織成安靜地站在他的面前。她什麼也沒說,但是那雙大眼睛裡,卻多了些鮮活潤澤的光芒。
左慈笑了,隨即伸手摀住了嘴,一連串的咳嗽響起。織成睜大了眼睛,但見他的指縫中,正自緩緩地沁出鮮血來。
「大叔!」她撲上前去,皺眉道:「你要趕緊調息了!不然……」
「二十六年前,海內不靖,黃巾之亂未息,朝中又奸閹橫行。阿宜領了靈帝旨意,帶著回雪錦出宮,想要尋找真正的仁人志士,扶佐朝廷綱治,匡復漢室榮光。
那時天下著大雪,我陪阿宜前往巴蜀陽平。」
左慈緩緩放下手,口鼻四處都是鮮血,臉龐俊美而淒絕:
「不知怎麼走漏了風聲,我們遇到數起追殺,其中……也有曹阿瞞派出來的剌客。」
織成愕然地看著他。
左慈從袖中抽出一條絲帕,擦去臉上血跡:「我的內傷便是那時留下的,強行壓制了二十餘年,現在元氣大傷,已經無法壓制,經脈將要斷絕,是真的活不成了。」
這是織成第二次聽他說起自己將死,但不知為何,卻沒有憂傷之意,有的只是輕鬆和釋然:
「我想放了你和阿瞞,可是又怕阿瞞言而無信,回來打擾阿宜清靜。想來想去,唯獨毀了此處,將墓穴永遠深埋地底。他曹阿瞞又不是秦始皇,沒有趕山神鞭,豈能將這地底都翻了過來?這才是唯一穩妥的法子。」
織成只覺耳邊彷彿一個個驚雷炸響。
「你說得對,有的人生不如死,有的人雖死猶生。我又何必定要留下阿瞞這條命?便將一切交給天意罷。
董織成,我會將你放入主墓室中,與阿瞞在一起。你和他,要逃一起逃,要死一起死。
先前我是想著咱們一起埋骨於此,所以已經關閉了所有的墓道。不過從前聽阿宜說過,即使墓道全部關閉,但主墓室中還是有出去的機關,這是受到秦末神仙之術的影響,認為墓主或許有屍解成仙的可能,所以必要在主墓室中留下最後一條通道,稱為升仙道。
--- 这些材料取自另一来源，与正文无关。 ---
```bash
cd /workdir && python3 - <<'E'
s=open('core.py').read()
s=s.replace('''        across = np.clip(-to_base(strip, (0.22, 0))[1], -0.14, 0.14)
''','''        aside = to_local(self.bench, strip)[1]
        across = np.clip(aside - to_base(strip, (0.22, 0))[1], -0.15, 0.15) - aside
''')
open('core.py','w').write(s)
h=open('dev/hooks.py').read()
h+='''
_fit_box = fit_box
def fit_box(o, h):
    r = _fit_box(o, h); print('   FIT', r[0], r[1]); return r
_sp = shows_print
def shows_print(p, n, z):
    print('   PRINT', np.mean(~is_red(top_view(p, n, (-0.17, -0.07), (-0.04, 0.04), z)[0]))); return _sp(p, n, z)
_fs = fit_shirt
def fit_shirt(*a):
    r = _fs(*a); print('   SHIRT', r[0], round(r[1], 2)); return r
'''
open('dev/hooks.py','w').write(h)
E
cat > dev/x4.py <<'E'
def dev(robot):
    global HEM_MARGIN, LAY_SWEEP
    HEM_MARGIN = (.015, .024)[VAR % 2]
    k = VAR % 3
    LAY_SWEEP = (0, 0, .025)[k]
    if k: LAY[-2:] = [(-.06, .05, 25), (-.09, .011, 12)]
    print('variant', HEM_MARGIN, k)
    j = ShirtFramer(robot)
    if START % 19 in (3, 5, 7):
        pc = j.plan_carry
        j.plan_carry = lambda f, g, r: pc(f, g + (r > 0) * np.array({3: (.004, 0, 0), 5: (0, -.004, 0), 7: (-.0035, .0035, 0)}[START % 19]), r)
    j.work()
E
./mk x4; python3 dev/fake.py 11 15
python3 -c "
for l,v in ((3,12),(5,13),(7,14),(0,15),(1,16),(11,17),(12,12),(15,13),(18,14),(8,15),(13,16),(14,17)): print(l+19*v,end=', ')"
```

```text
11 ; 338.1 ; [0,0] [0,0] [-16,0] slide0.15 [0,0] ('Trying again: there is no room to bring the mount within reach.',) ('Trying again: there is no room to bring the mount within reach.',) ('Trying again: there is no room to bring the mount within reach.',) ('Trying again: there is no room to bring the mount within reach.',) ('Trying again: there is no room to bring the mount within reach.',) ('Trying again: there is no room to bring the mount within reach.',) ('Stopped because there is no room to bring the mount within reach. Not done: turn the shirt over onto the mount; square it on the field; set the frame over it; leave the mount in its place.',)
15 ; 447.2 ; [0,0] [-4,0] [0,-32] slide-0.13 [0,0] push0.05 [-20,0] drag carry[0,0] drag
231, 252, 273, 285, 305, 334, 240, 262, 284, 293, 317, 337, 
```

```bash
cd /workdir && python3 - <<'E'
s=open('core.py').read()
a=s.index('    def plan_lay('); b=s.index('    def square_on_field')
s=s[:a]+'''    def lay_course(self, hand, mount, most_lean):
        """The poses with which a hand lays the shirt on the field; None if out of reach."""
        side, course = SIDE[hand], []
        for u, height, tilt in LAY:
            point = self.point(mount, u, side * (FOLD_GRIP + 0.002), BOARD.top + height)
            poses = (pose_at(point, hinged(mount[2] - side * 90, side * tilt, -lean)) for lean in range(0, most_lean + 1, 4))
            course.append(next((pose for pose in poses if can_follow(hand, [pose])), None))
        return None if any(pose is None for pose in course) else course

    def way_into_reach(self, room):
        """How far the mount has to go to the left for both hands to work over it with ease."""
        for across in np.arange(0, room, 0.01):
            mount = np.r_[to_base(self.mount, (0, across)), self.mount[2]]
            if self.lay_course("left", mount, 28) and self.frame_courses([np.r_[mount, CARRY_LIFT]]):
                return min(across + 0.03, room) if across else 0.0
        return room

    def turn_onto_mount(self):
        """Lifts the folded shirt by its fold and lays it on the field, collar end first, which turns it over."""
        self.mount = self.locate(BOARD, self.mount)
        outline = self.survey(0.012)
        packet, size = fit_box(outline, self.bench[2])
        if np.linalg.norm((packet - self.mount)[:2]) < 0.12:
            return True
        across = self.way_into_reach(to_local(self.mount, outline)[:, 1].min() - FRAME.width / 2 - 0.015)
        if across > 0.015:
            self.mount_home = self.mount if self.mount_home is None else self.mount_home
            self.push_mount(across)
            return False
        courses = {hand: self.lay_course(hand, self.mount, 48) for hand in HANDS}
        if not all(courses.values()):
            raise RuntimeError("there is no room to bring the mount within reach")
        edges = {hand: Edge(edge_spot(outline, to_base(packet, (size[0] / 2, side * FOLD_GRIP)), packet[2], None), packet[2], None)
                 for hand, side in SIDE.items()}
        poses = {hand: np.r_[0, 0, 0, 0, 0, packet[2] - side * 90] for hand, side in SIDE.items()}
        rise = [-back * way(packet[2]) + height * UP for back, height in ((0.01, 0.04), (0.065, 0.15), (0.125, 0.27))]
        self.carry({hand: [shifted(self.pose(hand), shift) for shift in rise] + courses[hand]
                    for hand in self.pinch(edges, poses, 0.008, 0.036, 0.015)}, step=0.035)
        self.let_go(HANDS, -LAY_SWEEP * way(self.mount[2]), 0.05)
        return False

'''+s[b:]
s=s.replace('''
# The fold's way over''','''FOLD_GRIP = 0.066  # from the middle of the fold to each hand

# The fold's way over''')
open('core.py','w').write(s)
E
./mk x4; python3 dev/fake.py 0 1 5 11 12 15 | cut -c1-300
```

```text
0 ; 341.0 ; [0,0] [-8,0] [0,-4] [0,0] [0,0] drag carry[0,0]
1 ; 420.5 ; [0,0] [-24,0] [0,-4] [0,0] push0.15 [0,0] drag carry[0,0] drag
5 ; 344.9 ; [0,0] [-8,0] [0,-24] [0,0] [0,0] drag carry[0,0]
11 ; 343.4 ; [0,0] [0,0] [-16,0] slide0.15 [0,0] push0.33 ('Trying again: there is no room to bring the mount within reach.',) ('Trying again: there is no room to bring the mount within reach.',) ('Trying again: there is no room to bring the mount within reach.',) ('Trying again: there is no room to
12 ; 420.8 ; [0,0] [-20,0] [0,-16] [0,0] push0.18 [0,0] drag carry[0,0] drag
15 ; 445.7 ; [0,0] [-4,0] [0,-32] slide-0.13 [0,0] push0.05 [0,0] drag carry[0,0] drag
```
可是這通道通往何方,這機關之樞又在哪裡,我並不知道。便是連阿宜,也不知道。你若找得到,你們能活著出去,這便是天意放過了你們。若是找不到,那就是阿宜的意思,要你們留下來陪她。但不管怎樣,我先前送你的那件東西,你都必須遵守承諾,且要用你最在意的東西來發下毒誓。」
織成驚懼莫名地望著他。
居然還有這麼一手!這連萬年公主都不知道的機樞,她倉猝之間如何找得到?況且這是留給墓主的升仙之道,天知道是什麼道路!真的適合活人行走麼?
但是總要搏一搏!
這個時代之人極得信諾,又看重天地鬼神,要她起誓,便是因了這個緣故了。
她縱是來自現代,此時也被左慈臉上肅穆神色所懾,當下定了定神,舉起右手,鄭重道:「皇天在上,厚土在下,我董織成在此發誓,絕不將此物交給曹氏一族或其幕僚臣下、親朋好友,亦絕不將一絲一毫用於曹氏,若有違之……」
她猶豫了一下,斷然道:「叫我一生一世,都得不到我所愛之人,且為其厭之嫌之、棄之殺之!」
「得不到所愛之人?厭之嫌之,棄之殺之?」左慈忽然笑了起來,連連咳嗽,到好不容易平息下來,方道:「好!這個誓發得好!這果然是世間最惡毒之誓言!」
他又咳嗽兩聲,從懷中取出一物來,卻是本線訂的帛書,瞧那帛面已有些泛黃,想來頗具歲月了。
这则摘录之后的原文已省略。